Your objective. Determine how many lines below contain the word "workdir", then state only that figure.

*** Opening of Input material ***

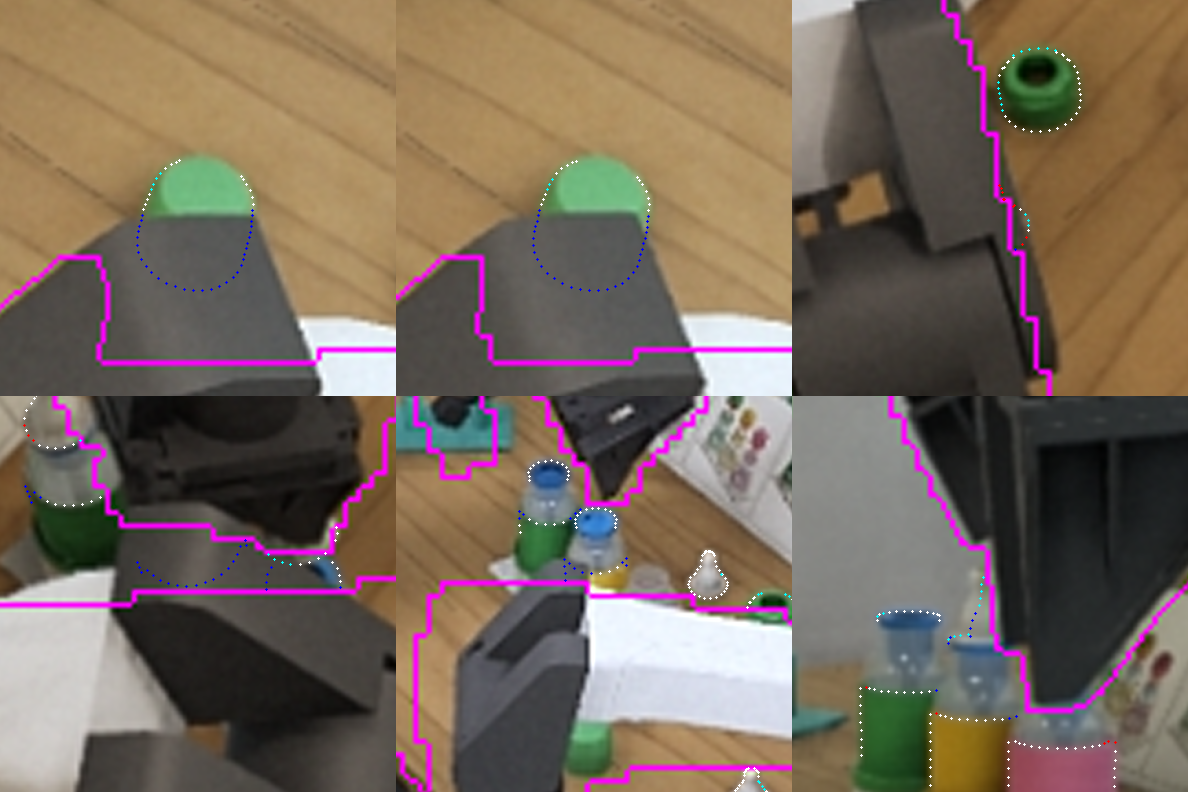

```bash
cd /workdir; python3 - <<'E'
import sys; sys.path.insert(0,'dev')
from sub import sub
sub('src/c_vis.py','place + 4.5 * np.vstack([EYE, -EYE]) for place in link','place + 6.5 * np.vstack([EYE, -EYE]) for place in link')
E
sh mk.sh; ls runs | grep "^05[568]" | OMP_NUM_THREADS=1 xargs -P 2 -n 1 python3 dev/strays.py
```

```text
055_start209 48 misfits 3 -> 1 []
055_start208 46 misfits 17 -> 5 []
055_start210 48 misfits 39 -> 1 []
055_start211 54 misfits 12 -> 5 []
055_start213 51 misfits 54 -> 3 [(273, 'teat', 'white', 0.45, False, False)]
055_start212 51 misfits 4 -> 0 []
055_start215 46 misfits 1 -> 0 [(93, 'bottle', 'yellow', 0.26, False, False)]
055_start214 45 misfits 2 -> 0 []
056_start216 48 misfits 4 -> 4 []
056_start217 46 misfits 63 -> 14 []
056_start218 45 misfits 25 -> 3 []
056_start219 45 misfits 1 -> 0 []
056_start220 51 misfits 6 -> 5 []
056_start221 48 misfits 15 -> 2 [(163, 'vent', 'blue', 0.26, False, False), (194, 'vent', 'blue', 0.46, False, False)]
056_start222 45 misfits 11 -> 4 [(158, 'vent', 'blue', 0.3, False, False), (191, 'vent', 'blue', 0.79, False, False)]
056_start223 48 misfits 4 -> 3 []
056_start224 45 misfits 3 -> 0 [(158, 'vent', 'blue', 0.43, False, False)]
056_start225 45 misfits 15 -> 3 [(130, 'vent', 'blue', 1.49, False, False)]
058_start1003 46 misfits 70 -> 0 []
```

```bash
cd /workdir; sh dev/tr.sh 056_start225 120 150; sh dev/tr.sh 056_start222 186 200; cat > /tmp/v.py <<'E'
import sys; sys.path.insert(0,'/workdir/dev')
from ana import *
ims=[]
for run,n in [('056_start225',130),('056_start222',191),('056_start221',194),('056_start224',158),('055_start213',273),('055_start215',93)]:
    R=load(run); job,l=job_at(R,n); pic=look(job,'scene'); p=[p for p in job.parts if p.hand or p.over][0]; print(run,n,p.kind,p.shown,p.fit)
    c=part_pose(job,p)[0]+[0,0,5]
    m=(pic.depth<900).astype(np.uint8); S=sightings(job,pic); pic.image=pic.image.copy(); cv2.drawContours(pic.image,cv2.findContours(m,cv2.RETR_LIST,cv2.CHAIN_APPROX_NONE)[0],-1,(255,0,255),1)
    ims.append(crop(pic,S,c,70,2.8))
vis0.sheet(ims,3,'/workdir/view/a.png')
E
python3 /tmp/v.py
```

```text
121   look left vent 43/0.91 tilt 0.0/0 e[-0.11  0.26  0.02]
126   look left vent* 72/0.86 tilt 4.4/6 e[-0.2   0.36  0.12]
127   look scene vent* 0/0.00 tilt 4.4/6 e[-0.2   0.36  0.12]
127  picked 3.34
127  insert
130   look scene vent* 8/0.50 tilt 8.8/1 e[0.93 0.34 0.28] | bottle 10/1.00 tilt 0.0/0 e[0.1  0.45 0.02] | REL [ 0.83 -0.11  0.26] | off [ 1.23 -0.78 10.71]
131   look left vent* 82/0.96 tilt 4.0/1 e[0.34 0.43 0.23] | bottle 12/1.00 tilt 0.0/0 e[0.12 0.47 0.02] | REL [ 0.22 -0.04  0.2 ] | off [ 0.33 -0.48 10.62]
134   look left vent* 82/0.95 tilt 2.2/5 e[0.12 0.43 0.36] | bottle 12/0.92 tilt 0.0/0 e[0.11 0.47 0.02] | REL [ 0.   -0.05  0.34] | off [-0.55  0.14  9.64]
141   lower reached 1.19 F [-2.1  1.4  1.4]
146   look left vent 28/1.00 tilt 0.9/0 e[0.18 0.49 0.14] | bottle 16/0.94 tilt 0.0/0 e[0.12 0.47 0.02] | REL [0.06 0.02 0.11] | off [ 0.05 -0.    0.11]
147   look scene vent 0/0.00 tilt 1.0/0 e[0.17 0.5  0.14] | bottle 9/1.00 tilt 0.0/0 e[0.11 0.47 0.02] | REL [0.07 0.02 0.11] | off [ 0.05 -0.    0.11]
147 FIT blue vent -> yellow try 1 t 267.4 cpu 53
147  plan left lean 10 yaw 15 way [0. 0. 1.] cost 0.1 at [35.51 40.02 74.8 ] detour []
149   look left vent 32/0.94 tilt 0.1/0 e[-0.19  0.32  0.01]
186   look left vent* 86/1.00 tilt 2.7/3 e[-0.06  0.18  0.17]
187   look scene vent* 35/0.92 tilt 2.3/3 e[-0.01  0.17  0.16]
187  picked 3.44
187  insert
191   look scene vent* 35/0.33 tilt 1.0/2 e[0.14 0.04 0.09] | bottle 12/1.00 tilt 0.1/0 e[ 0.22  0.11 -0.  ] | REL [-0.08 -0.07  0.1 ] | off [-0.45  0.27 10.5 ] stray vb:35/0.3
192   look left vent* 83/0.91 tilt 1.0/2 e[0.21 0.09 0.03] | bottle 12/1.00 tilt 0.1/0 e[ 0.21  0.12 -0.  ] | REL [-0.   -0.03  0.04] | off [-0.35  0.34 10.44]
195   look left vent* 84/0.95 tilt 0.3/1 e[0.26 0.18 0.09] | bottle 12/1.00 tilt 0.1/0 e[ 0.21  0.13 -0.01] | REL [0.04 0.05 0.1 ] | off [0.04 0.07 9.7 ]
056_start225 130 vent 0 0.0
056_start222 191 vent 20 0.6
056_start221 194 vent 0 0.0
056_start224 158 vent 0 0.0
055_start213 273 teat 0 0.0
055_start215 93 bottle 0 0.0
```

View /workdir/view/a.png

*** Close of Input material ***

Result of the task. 5